Looking at Ely, the majority of funding comes from taxes collected by White Pine County and is supplemented by some city revenue and funds coming from the Regional Transportation Commission of Southern Nevada (RTC), which the county also distributes in cooperation with RTC. This year, Ely actually received the full allotment of White Pine County’s RTC funding to the tune of $400,000. The Ely Public Works Department is using the cash infusion to complete needed road maintenance work throughout the city.
“We are going to fog seal all the newer streets; keep those preserved,” Jenkins said. “We’re also going to try a chip seal on one of the streets.”
A major problem with improving roads are not the roads themselves, but what lies beneath them. Buried under many of Ely’s streets are old sewer and water lines. In the past, workers have overhauled major streets, only to have to tear into them to fix broken lines. “One example is Ely Avenue,” Jenkins said. “That was paved over old utilities and we’ve had to tear into that a couple of times.”
So now road repavings follow where new water and sewer lines are put in. It’s a better long-term approach but adds to the complexity and cost of any major road project. Murray Street was considered for repaving this year, but Ely was unable budget the funds to upgrade the older sewer line underground. So the city opted for the maintenance projects instead.

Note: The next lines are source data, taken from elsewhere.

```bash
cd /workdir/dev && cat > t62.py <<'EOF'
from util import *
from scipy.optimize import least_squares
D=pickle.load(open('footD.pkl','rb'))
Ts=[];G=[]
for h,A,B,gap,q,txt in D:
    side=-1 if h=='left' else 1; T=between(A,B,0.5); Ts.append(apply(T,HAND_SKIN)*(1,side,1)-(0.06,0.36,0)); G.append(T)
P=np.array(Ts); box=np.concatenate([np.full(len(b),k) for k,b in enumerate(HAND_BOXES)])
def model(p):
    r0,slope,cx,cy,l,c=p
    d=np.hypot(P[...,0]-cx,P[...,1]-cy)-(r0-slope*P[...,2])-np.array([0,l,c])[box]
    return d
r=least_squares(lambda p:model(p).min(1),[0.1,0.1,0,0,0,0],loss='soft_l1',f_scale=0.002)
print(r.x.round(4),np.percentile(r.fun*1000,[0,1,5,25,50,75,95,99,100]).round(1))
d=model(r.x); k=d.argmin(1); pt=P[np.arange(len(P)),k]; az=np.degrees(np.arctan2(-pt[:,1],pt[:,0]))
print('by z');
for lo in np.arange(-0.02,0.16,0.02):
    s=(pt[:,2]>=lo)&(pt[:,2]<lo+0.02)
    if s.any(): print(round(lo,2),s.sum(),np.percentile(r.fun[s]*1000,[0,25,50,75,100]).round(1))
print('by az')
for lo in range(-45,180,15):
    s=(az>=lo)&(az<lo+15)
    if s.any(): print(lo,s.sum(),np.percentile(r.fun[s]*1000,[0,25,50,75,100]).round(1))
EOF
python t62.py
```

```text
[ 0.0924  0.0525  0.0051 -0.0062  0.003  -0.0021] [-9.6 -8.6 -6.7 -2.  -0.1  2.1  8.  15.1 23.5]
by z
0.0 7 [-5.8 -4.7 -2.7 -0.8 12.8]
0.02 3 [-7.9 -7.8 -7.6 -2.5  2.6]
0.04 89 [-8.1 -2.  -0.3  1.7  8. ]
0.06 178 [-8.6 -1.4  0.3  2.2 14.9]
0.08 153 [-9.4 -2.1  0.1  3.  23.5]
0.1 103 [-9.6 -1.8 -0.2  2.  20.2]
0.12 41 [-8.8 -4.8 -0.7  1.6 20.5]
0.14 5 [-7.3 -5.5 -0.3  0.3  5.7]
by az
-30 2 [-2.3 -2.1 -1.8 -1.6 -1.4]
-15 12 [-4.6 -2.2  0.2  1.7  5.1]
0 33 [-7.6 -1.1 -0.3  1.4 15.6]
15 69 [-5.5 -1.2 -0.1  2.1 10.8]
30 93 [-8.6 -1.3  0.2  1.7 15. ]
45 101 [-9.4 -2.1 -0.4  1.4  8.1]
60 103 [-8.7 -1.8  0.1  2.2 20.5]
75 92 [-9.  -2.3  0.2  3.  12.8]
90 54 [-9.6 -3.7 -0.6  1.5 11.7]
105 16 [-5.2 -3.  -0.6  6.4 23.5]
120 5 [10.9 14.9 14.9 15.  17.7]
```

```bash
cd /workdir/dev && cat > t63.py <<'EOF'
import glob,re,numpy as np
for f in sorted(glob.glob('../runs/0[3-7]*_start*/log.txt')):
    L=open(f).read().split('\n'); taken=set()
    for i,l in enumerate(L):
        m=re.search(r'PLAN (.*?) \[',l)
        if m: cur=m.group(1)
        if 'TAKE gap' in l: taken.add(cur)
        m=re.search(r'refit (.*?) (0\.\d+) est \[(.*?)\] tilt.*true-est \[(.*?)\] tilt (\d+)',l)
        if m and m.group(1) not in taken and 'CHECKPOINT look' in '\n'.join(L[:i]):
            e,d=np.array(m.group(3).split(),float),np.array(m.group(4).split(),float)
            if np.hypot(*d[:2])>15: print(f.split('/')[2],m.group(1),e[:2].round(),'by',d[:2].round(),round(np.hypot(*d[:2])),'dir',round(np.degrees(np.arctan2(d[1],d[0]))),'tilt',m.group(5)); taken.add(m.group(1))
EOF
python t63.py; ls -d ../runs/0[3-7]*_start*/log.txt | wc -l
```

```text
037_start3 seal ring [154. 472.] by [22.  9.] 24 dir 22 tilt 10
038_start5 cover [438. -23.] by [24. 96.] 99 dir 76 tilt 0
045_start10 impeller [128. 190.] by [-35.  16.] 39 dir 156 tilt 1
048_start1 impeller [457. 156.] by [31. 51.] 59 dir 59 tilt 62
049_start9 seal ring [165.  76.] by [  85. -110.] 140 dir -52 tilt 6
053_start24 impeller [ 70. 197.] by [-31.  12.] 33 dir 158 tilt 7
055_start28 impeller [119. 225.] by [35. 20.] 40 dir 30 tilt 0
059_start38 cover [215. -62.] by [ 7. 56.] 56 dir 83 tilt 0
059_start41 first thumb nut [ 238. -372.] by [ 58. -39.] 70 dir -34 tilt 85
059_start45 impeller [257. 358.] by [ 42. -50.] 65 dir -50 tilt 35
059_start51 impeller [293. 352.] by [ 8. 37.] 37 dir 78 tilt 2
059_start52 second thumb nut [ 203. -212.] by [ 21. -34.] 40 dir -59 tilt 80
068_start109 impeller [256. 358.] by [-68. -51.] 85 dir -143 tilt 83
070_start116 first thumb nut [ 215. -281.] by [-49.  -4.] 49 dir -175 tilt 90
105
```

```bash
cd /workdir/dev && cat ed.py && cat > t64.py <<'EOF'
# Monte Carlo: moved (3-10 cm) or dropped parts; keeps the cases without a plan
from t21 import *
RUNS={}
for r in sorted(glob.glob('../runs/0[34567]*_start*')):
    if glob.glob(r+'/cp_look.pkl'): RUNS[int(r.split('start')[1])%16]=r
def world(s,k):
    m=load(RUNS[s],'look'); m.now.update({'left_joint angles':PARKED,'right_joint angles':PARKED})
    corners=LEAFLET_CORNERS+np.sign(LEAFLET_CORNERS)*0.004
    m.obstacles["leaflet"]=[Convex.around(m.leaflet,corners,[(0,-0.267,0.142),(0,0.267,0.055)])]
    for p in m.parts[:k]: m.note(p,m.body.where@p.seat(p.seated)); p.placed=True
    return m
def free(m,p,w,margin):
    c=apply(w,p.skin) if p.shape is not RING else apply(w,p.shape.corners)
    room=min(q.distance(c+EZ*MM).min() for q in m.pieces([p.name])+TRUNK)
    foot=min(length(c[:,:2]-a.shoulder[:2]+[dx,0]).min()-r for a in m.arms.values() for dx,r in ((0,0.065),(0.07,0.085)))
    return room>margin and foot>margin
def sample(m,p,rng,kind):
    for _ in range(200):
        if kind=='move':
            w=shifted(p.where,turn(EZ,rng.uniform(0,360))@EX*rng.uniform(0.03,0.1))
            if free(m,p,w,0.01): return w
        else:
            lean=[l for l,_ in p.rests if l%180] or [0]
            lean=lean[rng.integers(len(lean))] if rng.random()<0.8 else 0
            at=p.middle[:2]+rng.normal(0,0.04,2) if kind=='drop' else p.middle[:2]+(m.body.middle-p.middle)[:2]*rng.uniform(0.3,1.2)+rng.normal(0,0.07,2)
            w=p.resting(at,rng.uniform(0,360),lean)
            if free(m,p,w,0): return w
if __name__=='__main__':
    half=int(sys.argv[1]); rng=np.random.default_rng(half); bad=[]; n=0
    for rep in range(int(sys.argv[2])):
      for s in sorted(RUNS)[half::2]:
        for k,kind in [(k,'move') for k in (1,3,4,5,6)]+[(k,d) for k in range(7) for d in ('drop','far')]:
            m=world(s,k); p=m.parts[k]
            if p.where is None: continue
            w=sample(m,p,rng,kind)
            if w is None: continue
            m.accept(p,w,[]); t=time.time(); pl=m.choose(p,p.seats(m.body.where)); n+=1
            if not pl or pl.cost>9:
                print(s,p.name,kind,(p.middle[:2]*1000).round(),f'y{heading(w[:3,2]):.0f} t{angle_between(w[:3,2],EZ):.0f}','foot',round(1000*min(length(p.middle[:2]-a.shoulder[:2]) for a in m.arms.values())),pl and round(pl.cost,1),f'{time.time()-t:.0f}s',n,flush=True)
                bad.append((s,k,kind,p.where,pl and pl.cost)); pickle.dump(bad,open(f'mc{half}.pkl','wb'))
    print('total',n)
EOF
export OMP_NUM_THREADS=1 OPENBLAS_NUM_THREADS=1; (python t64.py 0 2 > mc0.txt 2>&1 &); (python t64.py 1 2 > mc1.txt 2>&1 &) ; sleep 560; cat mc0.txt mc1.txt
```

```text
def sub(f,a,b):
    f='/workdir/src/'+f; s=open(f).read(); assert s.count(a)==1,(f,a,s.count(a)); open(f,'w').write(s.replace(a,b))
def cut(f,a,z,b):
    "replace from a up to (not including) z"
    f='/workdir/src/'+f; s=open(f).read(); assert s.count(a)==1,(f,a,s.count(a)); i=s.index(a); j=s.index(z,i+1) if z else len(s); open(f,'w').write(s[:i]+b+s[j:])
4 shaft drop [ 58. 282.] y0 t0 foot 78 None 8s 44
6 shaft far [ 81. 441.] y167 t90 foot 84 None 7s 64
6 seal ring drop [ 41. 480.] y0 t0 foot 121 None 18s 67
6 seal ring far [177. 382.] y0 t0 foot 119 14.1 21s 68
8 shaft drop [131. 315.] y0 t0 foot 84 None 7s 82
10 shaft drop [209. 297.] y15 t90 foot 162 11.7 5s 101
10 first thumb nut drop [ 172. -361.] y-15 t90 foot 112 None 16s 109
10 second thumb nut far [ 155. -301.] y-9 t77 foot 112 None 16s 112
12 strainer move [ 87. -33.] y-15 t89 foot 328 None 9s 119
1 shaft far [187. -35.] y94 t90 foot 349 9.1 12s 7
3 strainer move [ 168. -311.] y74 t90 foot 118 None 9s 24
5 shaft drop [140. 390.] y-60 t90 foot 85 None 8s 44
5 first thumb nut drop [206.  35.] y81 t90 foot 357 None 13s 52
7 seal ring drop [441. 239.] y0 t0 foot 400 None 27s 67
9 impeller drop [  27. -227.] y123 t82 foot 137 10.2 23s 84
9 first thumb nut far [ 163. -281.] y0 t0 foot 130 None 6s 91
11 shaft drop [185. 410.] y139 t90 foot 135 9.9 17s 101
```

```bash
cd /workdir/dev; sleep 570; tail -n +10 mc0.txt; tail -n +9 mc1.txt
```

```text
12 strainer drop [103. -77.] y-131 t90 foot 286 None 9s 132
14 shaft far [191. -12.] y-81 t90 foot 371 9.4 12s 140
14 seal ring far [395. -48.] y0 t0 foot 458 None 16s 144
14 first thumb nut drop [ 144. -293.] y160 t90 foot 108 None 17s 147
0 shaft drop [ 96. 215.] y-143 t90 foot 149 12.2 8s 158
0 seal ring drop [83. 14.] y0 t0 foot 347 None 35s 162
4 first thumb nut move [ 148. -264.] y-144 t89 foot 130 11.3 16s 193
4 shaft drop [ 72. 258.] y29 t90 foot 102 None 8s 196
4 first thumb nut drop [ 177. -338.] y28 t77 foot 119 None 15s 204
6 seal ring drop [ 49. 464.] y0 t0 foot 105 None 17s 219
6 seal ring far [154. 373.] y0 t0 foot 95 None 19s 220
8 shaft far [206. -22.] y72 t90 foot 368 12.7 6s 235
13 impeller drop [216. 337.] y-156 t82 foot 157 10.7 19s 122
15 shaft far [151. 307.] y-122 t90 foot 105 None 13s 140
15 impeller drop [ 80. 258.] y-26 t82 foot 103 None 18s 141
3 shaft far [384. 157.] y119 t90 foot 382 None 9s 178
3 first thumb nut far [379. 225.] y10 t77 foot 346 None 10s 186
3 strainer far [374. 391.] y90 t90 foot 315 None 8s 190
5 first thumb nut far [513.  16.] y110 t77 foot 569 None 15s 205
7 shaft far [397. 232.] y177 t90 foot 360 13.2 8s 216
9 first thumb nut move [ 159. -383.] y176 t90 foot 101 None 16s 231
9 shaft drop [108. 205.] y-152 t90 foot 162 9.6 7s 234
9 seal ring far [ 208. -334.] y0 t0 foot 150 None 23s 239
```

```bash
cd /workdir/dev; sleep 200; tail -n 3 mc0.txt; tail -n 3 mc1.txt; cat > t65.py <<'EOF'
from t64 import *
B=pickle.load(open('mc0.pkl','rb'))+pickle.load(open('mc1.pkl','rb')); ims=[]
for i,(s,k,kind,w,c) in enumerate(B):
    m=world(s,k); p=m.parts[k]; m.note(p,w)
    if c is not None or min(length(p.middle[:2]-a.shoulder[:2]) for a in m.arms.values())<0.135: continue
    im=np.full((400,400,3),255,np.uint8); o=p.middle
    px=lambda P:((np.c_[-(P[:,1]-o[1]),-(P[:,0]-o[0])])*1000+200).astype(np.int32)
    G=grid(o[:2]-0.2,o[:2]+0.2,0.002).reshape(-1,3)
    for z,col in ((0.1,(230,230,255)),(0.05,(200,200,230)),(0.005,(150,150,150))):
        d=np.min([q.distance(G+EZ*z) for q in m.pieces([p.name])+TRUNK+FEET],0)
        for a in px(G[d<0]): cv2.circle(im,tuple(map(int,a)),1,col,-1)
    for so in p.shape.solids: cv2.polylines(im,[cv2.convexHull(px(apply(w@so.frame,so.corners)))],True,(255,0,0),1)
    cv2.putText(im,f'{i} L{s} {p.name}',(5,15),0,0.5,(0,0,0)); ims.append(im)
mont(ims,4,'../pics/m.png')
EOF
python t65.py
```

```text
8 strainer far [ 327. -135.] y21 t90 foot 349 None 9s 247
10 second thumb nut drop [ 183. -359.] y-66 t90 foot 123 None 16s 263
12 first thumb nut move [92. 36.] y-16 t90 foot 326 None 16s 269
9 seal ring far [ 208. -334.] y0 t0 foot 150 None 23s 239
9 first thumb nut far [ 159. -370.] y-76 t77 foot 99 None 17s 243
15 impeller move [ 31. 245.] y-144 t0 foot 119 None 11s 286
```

The city does want to point out to residents that if you’re tired of driving over the same pothole everyday, there is money available to have it filled. “We’ll go in and patch the potholes and level the road off the best we can,” said city street department employee Dave Burky.
In the end, for both major local road projects or state highway projects, it always goes back to funding, or lack thereof. Locally, it’s about scraping together enough revenue from county tax dollars and wherever else to be able improve the roads. For NDOT, it’s about hoping Congress will continue a funding level that keeps Nevada’s rural highways top in the class.
Ben Rowley is a small business owner living in Rural Nevada and is the web editor for Battle Born Media’s publications. His writing focuses on issues related to small town living.